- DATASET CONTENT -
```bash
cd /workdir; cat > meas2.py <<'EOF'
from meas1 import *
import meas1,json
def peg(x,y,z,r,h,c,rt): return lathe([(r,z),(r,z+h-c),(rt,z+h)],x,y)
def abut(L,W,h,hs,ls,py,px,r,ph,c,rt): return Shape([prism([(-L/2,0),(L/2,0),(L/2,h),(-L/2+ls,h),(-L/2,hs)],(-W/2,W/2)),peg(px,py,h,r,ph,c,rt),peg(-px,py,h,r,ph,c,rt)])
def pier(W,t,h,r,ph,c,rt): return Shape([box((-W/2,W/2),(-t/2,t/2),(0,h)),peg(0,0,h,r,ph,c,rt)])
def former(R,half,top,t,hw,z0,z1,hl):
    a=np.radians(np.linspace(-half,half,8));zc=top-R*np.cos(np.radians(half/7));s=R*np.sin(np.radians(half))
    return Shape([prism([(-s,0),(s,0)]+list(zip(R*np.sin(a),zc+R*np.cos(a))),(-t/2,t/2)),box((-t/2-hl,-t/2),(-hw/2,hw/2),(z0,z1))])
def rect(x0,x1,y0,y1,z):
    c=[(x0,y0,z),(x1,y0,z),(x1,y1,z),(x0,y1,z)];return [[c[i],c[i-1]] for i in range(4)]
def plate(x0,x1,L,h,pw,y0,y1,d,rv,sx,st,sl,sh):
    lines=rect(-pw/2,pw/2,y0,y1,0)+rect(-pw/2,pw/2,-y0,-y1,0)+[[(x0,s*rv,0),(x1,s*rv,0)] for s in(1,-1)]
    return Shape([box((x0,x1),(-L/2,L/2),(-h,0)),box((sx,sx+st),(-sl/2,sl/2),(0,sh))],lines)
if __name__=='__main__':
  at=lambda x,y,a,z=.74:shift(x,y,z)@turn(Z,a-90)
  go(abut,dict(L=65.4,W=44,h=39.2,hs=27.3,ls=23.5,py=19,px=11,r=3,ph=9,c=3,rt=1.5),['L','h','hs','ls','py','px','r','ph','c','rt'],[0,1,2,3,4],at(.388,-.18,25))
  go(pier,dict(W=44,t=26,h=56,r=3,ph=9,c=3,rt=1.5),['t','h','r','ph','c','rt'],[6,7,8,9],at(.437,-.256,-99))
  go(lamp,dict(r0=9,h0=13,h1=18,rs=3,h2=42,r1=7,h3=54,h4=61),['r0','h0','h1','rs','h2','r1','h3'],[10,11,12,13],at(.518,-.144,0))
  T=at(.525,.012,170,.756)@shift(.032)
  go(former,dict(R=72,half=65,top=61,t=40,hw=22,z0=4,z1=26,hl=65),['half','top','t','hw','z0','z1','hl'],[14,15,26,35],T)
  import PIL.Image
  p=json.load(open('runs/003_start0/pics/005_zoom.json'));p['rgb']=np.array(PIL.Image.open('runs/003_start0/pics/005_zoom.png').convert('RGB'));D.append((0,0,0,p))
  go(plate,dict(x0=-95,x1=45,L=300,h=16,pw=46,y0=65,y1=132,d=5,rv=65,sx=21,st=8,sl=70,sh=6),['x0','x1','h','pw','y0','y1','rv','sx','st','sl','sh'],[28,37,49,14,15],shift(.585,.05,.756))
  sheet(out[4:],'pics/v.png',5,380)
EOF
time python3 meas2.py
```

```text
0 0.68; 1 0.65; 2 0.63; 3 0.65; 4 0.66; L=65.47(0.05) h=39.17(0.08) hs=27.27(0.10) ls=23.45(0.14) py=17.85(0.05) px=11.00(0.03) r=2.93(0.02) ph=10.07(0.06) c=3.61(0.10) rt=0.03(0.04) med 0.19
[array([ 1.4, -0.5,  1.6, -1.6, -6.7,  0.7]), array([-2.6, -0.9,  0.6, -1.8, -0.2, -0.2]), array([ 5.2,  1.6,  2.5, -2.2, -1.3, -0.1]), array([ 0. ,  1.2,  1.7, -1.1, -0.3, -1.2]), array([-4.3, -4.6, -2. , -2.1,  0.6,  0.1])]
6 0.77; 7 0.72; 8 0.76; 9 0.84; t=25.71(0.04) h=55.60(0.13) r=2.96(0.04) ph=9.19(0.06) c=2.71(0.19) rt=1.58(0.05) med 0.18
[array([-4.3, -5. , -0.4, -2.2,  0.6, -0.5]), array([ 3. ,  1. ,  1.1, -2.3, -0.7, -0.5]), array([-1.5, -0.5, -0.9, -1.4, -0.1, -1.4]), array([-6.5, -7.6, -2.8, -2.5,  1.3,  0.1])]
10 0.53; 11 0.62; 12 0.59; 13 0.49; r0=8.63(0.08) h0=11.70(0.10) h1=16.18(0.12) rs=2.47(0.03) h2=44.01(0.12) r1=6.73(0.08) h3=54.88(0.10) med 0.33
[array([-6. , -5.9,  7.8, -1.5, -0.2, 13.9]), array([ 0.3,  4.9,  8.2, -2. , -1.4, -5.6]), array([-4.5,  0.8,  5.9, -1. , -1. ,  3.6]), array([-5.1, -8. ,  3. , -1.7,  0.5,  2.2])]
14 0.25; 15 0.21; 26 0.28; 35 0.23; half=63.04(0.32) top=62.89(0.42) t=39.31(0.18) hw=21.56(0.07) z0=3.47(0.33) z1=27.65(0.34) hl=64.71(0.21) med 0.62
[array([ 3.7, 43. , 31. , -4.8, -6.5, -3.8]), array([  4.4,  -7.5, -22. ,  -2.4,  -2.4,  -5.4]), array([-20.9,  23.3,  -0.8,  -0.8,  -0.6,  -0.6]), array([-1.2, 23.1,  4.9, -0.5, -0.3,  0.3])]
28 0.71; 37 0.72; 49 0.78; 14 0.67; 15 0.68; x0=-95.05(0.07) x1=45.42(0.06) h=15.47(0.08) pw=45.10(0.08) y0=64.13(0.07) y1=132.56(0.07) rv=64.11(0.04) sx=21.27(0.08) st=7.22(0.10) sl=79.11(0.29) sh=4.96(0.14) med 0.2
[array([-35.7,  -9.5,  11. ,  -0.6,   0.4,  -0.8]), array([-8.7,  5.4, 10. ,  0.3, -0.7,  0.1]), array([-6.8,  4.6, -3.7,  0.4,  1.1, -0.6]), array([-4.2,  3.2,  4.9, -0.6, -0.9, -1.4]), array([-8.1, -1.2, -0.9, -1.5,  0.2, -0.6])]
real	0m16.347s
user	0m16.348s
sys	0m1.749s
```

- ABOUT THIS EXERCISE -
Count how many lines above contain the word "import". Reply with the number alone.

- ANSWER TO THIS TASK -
3